I liked any subject that required more writing than “y = mx + b.” I’m not even sure if THAT formula is right for slope, but I think it is… I am not smarter than a fifth grader when it comes to simple arithmetic and basic algebraic functions.
Where I excel is in the social sciences. I liked writing, but English papers were not as exciting to me as history and social studies. When I got into college, that added psychology and political science to the mix. I got a good foundation in English, but the real value was learning how to write about everything else.
I know that I blog here, that none of my work is cleaned up. That it won’t show you how capable I am after sitting with an editor for a few days, or even me hammering the same piece for a few days rather than blowing ’em off and keep going. That was a process that started in high school, and I haven’t needed with blogging because it’s all what Brene Brown would call “shitty first drafts.”
None of my SFDs are anything I would submit to publication without serious reworking. I learned that from having to whittle academic papers and then lost the ability somewhere along the way. I could be better than I am right now, and the goal over the next few years is to find out how. Maybe it’s going to conferences. Maybe it’s going back to university. Whatever it is, I need my writing to change as I do.
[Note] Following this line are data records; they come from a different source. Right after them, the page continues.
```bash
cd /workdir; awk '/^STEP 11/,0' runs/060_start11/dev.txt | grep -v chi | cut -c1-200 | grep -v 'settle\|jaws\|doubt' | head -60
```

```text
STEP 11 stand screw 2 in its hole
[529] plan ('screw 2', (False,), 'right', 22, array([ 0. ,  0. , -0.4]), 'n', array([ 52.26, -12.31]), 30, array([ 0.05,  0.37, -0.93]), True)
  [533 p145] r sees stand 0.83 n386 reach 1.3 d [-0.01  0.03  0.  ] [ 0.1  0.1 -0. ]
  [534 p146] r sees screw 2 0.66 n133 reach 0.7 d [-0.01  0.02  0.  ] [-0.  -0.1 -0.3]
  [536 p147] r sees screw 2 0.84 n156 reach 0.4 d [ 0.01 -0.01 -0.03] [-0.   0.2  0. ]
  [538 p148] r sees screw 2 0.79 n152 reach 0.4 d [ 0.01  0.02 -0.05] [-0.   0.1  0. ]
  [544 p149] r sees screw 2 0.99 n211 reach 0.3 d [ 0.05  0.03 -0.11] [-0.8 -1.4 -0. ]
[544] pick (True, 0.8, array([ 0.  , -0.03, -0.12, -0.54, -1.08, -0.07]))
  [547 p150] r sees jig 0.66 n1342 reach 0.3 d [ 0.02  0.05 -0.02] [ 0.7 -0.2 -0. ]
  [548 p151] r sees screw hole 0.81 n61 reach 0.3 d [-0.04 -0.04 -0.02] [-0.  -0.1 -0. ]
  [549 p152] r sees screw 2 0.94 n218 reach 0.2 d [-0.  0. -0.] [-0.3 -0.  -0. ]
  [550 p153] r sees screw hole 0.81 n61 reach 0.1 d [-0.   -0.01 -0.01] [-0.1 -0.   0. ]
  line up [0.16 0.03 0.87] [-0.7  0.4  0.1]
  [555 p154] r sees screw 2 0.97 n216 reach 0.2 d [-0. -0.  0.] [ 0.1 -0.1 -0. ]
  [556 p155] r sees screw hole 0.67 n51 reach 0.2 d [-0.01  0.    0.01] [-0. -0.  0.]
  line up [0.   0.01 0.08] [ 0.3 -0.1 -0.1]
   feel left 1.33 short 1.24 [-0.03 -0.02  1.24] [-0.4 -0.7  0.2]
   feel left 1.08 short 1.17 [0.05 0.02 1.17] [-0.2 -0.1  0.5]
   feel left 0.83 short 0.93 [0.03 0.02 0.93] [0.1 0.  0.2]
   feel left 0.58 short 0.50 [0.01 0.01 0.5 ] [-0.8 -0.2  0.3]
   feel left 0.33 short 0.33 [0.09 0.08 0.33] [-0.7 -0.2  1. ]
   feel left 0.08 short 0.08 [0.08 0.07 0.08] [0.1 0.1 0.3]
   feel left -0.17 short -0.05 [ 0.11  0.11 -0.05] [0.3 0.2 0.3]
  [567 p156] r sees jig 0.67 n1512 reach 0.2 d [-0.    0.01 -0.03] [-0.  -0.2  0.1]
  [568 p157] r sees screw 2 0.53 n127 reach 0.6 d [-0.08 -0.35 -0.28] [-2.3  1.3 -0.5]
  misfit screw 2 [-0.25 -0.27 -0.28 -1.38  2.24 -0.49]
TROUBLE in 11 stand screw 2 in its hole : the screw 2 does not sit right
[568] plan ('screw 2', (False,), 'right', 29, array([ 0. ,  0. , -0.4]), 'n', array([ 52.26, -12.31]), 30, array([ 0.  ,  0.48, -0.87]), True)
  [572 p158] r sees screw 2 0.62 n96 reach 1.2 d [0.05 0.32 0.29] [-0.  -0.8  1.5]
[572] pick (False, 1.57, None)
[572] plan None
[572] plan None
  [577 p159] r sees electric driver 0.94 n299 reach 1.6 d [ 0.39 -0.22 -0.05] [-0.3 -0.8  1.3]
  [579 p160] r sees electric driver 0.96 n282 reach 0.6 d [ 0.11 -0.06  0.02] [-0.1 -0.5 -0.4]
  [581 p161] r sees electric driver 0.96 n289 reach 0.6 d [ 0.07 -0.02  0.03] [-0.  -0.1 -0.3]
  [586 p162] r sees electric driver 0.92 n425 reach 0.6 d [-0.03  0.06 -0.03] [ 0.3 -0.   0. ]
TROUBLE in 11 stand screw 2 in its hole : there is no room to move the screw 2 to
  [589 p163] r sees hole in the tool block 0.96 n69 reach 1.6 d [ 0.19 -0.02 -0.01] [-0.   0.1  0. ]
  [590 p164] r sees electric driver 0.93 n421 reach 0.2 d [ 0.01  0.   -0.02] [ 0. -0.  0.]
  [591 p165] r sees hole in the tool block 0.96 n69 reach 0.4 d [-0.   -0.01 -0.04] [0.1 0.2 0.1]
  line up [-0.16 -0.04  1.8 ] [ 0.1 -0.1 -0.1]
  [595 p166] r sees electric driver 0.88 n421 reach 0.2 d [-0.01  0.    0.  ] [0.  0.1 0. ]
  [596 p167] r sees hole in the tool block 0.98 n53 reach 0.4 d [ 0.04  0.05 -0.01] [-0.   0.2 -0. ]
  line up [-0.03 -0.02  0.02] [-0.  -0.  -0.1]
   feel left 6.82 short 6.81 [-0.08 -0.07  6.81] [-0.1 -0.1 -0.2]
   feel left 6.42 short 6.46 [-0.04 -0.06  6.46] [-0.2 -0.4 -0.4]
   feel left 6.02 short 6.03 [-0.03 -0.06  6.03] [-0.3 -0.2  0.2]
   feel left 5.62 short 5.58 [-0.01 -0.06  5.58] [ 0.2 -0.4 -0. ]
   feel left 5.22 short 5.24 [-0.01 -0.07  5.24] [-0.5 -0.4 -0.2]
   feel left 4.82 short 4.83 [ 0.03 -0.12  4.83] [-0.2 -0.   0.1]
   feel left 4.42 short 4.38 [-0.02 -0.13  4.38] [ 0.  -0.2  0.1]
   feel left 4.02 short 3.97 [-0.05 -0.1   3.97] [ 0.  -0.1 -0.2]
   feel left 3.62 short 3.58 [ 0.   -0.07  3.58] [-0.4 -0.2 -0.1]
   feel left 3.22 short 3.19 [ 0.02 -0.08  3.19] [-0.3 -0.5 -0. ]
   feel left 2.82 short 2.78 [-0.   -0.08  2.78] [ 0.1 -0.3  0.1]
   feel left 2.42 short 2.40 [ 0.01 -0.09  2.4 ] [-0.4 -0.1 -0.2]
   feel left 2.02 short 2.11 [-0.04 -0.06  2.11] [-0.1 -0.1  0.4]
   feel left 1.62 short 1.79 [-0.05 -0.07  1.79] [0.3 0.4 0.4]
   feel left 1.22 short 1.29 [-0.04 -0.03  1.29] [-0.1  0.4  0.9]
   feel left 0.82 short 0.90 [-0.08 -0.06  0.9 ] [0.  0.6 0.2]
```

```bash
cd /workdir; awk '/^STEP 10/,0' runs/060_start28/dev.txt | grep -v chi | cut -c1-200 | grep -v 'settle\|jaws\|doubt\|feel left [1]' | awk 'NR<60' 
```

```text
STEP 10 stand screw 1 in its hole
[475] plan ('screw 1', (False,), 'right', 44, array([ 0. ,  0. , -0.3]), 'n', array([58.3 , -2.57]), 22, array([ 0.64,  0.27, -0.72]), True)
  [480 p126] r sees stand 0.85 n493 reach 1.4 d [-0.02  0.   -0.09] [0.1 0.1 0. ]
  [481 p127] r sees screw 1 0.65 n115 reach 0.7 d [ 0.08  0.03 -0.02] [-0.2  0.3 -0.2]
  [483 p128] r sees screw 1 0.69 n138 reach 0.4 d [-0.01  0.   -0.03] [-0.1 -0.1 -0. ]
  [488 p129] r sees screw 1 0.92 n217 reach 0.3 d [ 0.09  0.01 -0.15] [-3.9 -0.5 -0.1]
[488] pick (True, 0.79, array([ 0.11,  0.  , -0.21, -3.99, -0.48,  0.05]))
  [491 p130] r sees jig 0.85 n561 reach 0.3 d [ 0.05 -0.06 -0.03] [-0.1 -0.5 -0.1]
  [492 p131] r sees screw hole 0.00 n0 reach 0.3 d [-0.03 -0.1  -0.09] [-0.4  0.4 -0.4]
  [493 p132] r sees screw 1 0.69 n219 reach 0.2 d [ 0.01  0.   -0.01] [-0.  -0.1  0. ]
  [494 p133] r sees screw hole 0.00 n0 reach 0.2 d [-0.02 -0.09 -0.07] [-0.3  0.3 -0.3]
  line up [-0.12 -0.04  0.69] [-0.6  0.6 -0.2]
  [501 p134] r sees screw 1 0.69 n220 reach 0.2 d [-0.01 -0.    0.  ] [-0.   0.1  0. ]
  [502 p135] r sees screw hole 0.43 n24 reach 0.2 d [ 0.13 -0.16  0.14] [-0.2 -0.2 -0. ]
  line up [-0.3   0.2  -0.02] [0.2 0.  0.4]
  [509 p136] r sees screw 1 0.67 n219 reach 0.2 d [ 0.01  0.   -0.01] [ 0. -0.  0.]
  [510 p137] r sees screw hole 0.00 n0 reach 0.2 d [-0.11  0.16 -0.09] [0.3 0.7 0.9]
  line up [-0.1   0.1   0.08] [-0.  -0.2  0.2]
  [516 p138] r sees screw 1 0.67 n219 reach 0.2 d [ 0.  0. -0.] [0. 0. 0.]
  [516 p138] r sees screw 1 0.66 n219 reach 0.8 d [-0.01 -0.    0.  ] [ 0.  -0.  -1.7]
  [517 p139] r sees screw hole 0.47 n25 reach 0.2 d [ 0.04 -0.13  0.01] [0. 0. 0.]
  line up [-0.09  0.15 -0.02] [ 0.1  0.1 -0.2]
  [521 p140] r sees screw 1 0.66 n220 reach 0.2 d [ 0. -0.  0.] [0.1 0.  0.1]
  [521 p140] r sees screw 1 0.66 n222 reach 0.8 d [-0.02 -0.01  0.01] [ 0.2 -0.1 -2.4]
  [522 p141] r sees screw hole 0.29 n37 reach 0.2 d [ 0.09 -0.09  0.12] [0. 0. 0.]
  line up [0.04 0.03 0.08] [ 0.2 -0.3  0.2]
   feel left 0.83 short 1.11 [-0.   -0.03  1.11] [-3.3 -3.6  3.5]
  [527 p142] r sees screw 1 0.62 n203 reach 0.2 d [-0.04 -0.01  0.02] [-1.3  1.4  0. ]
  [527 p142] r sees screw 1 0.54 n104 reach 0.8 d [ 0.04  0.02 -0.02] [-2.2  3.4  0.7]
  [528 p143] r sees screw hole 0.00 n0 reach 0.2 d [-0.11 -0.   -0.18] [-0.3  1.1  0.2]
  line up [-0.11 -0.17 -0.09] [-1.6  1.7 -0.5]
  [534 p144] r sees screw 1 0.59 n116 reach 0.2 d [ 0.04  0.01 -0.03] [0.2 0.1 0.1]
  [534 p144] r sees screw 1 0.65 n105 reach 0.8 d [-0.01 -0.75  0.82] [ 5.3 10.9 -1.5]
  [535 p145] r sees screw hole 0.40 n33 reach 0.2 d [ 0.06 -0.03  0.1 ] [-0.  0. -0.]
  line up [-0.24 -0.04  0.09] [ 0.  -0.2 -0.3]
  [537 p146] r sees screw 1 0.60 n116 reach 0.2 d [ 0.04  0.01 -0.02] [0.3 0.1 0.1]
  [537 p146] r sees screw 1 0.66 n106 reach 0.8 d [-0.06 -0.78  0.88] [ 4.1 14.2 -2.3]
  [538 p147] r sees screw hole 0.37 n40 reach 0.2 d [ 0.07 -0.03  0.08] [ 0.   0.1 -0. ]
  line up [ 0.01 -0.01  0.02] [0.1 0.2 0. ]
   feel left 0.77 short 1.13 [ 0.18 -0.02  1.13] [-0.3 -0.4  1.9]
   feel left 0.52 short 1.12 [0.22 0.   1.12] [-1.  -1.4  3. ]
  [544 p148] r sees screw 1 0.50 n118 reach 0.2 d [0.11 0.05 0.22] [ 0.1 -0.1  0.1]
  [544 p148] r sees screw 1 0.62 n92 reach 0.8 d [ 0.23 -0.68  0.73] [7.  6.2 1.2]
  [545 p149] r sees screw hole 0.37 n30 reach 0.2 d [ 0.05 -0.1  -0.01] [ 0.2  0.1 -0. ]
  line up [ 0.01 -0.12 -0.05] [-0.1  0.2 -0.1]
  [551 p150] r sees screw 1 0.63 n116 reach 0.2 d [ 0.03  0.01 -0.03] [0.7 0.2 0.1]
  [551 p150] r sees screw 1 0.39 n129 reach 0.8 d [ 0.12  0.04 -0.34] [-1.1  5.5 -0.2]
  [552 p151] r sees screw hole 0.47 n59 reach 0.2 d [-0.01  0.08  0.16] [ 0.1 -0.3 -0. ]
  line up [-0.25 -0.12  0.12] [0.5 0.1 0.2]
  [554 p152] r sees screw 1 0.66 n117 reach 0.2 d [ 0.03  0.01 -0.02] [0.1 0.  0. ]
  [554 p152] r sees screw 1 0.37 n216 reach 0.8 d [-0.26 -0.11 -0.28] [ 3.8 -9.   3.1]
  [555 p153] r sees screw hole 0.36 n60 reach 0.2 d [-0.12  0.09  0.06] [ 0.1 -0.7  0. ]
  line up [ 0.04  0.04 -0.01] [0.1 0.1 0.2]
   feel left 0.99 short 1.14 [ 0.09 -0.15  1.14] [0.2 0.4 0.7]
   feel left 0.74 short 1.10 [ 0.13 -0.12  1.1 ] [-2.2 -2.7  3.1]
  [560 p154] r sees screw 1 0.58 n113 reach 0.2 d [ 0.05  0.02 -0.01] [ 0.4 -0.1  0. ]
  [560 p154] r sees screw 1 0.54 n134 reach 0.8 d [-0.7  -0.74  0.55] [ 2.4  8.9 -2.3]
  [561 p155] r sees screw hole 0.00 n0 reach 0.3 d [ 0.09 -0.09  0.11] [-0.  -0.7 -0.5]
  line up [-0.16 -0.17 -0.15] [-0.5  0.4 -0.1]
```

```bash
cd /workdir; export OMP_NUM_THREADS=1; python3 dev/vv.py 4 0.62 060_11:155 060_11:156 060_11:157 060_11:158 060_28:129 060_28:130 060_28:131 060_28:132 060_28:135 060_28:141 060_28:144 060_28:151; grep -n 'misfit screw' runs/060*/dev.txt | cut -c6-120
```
Maybe that means hitting the big red button on posting here, but I doubt it. Taking down this web site is more trouble than it’s worth. I might not ever get back meaningful pieces without having to comb the way back machine for days. But there’s nothing wrong with turning my attention to academia when it needs it. My blog will survive the lack of updates because you people are strangely attached to me for some reason. 🙂
Whatever I do, it will be built on the shoulders of my grade school teachers, who taught me how to craft sentences and build them into paragraphs. Most of the ones I’ve really loved are gone now, but to the ones that are still with us, thank you.
There was a point at which I got old enough in school that I realized writing would help me anywhere. This is where my English teachers became even more invaluable. They were setting me up for all kinds of ways to work with bosses. I still struggled in math, but I was assured that I wouldn’t have to use it.
That has remained true, but I have a different outlook on math classes than I used to. I can get AI to tutor me and it’s always available. So making it through college math classes looks different now, because I didn’t have someone to ask. No one in my family is good at higher math, except for my mother’s father, and he died in the 90s. Having AI takes a lot of anxiety off me because I cannot farm out beautiful sentences. Those have to come from me.
But AI will always be available when I forget the formula for slope.